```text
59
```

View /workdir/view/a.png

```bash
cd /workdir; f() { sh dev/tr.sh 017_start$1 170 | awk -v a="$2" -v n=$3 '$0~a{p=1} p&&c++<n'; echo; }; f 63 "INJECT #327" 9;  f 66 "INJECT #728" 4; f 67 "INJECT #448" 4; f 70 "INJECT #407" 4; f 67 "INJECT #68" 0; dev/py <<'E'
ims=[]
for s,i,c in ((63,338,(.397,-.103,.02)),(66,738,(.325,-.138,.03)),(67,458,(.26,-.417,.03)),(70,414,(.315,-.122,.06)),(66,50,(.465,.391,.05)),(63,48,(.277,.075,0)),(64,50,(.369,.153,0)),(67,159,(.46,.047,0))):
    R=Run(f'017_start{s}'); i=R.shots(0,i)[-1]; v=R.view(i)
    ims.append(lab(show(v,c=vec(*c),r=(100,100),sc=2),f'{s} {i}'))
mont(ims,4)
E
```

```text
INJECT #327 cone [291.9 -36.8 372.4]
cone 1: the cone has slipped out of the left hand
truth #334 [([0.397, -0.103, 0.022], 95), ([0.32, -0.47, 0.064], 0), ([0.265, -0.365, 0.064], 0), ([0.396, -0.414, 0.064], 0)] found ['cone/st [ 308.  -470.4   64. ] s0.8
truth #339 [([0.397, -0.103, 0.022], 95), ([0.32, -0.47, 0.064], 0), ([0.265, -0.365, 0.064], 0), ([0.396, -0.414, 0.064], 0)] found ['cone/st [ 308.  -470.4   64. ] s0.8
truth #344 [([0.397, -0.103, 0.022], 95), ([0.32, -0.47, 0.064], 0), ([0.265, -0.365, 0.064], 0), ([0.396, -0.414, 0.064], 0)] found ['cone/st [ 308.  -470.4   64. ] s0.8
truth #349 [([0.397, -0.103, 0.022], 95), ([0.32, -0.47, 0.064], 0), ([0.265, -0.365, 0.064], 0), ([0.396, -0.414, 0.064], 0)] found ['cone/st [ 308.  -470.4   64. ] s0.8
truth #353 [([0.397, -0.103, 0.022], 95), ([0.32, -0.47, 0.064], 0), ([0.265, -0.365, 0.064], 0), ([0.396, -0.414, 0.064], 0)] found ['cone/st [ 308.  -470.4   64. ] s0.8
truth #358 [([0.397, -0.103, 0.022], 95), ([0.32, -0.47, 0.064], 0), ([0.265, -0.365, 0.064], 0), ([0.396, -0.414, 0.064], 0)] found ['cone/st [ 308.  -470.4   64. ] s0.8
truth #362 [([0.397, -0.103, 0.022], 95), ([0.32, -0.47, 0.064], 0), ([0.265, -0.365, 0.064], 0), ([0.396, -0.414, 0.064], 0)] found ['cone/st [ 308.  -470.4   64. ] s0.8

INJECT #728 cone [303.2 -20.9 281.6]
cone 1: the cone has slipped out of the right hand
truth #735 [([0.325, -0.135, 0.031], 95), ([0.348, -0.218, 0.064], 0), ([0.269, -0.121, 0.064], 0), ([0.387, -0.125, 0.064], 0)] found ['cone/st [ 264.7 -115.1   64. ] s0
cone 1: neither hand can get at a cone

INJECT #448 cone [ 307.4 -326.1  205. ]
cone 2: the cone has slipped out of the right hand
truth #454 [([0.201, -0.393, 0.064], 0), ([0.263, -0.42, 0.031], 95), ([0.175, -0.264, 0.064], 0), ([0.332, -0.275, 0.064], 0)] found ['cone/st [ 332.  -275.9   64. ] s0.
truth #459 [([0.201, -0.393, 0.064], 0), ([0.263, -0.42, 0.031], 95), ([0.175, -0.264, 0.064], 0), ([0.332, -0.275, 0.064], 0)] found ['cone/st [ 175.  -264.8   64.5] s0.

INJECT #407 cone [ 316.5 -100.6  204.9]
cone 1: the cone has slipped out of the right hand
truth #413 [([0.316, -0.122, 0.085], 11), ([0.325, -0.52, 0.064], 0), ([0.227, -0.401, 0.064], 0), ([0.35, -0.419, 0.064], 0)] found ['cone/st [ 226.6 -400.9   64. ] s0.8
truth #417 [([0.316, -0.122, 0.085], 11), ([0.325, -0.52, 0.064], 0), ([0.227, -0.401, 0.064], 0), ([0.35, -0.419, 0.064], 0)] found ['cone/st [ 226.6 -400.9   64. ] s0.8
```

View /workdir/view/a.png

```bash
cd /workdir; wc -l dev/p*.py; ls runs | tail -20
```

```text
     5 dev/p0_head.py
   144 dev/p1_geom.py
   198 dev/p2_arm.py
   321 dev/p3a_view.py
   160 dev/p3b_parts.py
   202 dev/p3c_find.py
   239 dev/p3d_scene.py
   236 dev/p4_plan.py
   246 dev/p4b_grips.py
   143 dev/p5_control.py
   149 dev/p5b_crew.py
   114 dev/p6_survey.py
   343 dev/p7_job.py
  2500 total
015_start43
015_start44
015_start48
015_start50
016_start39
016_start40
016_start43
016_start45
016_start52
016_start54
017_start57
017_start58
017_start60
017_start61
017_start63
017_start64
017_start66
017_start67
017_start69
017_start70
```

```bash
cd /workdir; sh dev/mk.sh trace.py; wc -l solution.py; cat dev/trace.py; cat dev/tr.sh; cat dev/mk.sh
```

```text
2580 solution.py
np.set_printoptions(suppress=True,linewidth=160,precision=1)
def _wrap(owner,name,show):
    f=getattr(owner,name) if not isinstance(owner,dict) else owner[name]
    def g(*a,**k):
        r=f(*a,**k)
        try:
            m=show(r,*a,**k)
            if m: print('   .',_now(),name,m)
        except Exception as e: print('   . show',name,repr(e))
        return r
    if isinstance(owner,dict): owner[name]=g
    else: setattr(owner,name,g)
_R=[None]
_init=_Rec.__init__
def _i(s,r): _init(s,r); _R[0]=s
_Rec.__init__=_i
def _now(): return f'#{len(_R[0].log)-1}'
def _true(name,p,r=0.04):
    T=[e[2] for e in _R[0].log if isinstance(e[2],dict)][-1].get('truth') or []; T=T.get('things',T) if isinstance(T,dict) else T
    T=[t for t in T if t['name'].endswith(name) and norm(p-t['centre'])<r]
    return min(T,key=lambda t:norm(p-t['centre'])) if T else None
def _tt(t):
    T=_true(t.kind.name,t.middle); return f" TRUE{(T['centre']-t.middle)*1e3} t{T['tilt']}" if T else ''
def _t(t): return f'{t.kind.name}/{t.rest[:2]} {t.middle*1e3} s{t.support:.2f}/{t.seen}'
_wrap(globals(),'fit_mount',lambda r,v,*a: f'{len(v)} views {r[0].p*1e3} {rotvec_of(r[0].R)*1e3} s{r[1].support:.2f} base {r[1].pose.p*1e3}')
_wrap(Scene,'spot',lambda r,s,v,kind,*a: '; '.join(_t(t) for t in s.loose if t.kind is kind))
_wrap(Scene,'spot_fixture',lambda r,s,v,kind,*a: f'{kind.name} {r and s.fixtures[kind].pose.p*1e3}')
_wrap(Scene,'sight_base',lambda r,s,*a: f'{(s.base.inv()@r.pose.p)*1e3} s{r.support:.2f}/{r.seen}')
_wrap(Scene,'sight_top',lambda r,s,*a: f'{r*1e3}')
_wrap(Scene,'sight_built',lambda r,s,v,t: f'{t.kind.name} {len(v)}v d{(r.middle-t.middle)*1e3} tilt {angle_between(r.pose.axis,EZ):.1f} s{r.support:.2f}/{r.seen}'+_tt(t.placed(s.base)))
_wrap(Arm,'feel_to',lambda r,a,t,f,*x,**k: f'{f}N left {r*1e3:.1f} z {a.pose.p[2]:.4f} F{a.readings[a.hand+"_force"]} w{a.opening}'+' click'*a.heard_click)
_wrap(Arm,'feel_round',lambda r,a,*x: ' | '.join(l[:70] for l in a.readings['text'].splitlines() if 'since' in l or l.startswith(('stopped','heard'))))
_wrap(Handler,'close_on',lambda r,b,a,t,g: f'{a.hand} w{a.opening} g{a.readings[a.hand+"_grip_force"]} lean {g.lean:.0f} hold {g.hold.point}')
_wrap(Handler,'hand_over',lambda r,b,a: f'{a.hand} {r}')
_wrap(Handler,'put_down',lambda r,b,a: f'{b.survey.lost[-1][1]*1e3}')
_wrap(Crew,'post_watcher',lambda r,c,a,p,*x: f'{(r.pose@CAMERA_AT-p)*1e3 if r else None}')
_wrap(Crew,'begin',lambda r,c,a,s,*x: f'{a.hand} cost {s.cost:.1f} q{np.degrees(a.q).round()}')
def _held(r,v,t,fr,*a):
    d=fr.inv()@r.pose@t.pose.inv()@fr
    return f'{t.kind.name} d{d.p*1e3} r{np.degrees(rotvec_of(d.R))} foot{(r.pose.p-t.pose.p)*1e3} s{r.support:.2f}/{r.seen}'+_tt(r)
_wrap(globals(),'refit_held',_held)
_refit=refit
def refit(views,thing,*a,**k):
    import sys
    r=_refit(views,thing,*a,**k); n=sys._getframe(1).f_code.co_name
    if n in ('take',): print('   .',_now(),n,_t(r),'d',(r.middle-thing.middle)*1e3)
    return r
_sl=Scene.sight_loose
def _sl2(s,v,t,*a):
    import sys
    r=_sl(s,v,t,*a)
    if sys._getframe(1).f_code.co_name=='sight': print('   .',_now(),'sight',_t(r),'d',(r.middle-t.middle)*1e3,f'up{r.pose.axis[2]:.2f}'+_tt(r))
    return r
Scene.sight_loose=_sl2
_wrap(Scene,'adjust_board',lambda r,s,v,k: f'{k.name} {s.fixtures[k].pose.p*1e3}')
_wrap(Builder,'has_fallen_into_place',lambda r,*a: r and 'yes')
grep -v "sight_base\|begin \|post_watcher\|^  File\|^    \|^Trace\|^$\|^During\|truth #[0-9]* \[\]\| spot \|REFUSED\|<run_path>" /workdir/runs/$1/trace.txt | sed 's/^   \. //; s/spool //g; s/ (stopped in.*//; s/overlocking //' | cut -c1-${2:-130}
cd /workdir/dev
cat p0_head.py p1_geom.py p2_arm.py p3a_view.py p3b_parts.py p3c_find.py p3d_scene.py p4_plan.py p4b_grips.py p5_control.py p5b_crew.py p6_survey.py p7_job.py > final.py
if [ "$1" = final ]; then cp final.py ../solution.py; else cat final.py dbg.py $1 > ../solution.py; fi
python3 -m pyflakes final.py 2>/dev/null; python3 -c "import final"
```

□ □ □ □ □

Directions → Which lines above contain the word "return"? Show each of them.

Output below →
        return r
def _now(): return f'#{len(_R[0].log)-1}'
    return min(T,key=lambda t:norm(p-t['centre'])) if T else None
    T=_true(t.kind.name,t.middle); return f" TRUE{(T['centre']-t.middle)*1e3} t{T['tilt']}" if T else ''
def _t(t): return f'{t.kind.name}/{t.rest[:2]} {t.middle*1e3} s{t.support:.2f}/{t.seen}'
    return f'{t.kind.name} d{d.p*1e3} r{np.degrees(rotvec_of(d.R))} foot{(r.pose.p-t.pose.p)*1e3} s{r.support:.2f}/{r.seen}'+_tt(r)
    return r
    return r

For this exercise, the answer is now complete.